Am 22. November 2010 hat der Kreistag des Landkreises Goslar die Verordnung zum Landschaftsschutzgebiet Harz beschlossen. Im ersten Entwurf der Verordnung stand noch ein halbjährliches Kletterverbot für das halbe Tal, dies konnte durch konstruktive Gespräche und Verhandlungen der IG und des DAV mit der Unteren Naturschutzbehörde in Goslar verhindert werden. Die Verordnung, die voraussichtlich am 01.02.2011 in Kraft tritt, enthält folgende fürs Klettern und den Naturschutz gleichermaßen zufriedenstellende Regelungen: Die Ostseite des Okertal liegt in der Zone H (Hauptzone), die Westseite des Okertal und die Treppensteingruppe liegen in der besonders geschützten Zone N (Natura 2000) des LSG. Klettern frei: In der Zone H ist das Klettern wie bisher ganzjährig frei, dazu gehören: Die Okertal Ostseite bis auf die Treppensteingruppe.
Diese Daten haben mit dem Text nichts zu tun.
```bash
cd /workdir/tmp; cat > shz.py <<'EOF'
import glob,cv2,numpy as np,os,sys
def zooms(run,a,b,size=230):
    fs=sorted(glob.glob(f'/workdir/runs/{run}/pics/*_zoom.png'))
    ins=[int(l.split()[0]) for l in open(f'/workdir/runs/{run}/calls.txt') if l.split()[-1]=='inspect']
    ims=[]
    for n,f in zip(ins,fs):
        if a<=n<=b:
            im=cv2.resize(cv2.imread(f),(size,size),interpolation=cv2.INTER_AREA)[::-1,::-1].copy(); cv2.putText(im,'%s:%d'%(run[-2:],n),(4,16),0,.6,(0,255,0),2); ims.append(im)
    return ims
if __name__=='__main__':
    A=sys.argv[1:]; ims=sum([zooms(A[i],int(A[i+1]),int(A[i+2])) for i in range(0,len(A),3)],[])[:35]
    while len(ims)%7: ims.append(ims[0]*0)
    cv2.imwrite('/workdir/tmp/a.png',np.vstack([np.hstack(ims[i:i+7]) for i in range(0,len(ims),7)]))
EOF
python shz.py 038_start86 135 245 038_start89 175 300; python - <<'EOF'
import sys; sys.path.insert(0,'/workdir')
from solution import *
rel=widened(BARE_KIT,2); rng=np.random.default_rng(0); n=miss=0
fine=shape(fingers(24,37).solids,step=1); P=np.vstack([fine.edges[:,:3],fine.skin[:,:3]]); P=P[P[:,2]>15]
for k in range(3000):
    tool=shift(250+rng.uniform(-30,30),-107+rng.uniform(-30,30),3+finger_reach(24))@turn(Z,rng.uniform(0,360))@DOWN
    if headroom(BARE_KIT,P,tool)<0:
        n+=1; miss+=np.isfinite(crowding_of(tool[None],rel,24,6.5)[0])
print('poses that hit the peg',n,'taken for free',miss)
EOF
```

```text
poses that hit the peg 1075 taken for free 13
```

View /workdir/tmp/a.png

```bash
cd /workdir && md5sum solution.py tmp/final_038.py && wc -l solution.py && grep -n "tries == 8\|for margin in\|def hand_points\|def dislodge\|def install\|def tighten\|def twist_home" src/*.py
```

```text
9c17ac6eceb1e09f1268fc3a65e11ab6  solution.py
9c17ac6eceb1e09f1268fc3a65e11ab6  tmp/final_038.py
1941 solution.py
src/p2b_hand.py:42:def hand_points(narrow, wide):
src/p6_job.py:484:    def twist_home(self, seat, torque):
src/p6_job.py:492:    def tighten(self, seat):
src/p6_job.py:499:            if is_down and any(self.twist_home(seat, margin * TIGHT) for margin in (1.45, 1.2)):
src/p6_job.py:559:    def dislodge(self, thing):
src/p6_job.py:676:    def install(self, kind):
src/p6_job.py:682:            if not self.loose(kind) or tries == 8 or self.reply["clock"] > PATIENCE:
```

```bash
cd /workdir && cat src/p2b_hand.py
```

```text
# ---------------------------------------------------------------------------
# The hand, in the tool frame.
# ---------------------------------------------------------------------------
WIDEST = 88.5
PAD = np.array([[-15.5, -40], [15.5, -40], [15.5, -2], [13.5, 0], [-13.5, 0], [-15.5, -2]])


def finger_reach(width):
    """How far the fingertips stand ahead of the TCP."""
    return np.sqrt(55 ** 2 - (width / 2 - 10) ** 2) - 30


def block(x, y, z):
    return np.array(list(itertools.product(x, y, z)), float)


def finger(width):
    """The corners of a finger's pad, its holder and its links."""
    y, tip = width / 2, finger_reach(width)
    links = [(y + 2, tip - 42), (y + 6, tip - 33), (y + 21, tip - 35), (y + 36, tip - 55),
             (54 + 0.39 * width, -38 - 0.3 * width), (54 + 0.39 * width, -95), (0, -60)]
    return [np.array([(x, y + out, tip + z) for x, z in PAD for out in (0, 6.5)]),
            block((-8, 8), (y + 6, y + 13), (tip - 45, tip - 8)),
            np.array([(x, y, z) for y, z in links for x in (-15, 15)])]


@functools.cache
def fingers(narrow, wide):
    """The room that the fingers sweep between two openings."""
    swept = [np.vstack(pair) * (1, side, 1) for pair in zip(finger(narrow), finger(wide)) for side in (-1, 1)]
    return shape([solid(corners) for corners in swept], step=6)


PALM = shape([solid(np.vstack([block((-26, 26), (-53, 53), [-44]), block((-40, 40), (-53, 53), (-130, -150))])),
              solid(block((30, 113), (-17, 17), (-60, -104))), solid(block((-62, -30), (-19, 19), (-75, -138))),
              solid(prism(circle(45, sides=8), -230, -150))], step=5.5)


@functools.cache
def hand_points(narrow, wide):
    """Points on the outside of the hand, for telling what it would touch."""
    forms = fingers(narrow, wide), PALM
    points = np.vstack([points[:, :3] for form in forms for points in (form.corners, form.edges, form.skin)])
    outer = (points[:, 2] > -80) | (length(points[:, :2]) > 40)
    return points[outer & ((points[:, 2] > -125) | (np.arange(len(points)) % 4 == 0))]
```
Weiter ganzjährig kann in Zone N geklettert werden an: Marienwandgruppe (Forellenkanzel bis Teufelskanzel), Dülferklötze (mit Sockeln, Wasser- und Wehrfelsen, Zipf), Schlafender Löwe, Überhanggrat (Überhangfels bis Warzenwand), Adlerklippen (mit Rastplatzwand), Treppensteinklippen (Savage Pillar bis Kleiner und Großer Treppenstein).

Damit kann an allen für das Klettern wichtigen Felsgruppen wie bisher ganzjährig geklettert werden!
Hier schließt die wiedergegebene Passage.